Art Criticism and Writing | MFA Program

School of Visual Arts

Program: Electives

  • The Language of Color

    Instructors: Munro Galloway and Trinie Dalton

    What language do we use to write about color in art? This course will explore the descriptive, critical and poetic terms that signify color, from prehistory to the present day. Through observation, reading, discussion and writing, we will examine the science and philosophy of color, the historical and literary development of color language, and the cultural and political significance of color in modern and contemporary art. Museum and studio visits, discussions with artists and critics, experiments in color identification and mixing, and regular writing workshops will be included. Readings will range from scientific and philosophical texts (Aristotle, Isaac Newton, Goethe, Michel-Eugène Chevreul, Ludwig Wittgenstein, Josef Albers) to fiction/memoir and poetry (Rainer Maria Rilke, William S. Burroughs, Barbara Guest, Frank O’Hara, William Gass, Maggie Nelson) to contemporary criticism (David Batchelor, Yve-Alain Bois, Esther Leslie and Kathryn Tuma). Students will develop a language of color through descriptive writing, response to critical texts and subjective encounters with color in art.

  • In the Process: Thinking about How Art Is Made

    Instructor: Nancy Princenthal

    Through reading essays by artists, critics and historians about the process of making art, this class will consider the importance of close attention to any given work’s material as well as conceptual qualities. Subjects will range from traditional studio practices resulting in discrete paintings and sculptures to the development of work based in ideas and realized as ephemera or in time-based media. The goal of the class will be a broader understanding of how process shapes not only physical outcome but also meaning. We will begin with two texts on Alberto Giacometti, by James Lord (A Giacometti Portrait) and David Sylvester (Looking at Giacometti). Further assigned authors will include artists Donald Judd, Robert Smithson, Robert Morris, Eva Hesse, Yvonne Rainer, Rackstraw Downes, Carroll Dunham, David Humphrey, Andrea Fraser and Frances Stark, and writers Robert Storr, Richard Sennett, David Levi Strauss and Patricia Phillips.

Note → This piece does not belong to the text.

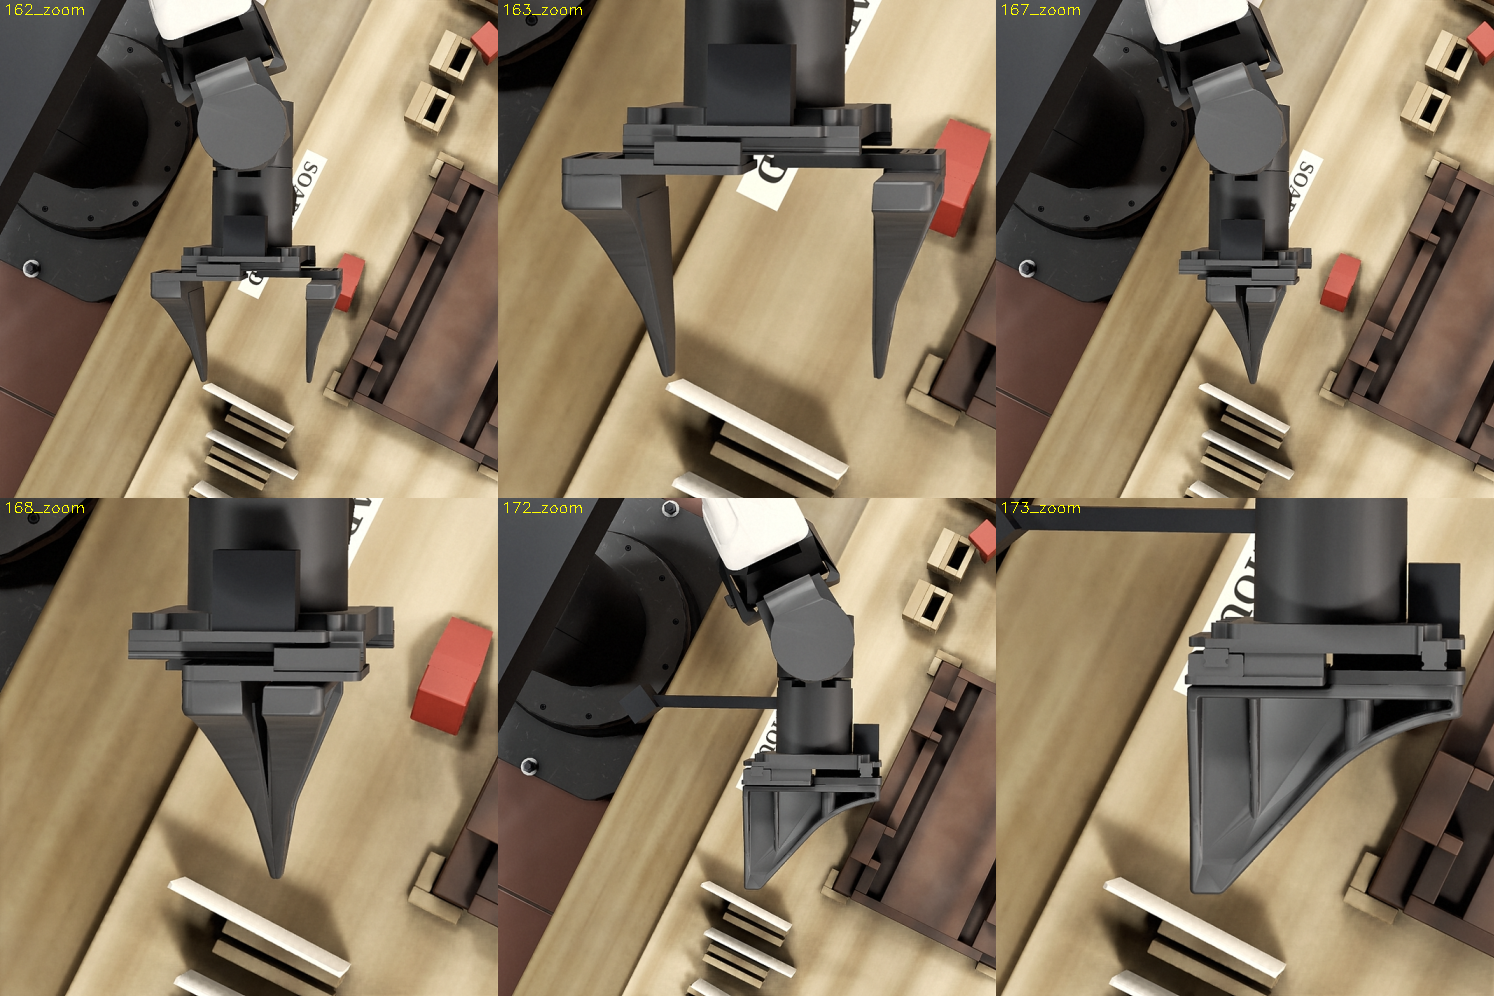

  • Art Writing Now and for the Future

    This course will engage with the conversations, debates, opinions, and theories around contemporary visual art. Along with reading recent key texts in art criticism, we will examine reviews and essays published during the course of the semester. Students will make presentations on this material, as well as write their own short essays and articles to be discussed in class. We will also attend pertinent exhibitions and lectures. The goal of the course is to interact collectively with the most current writing and thinking on visual culture, and to attempt to anticipate future directions they might take.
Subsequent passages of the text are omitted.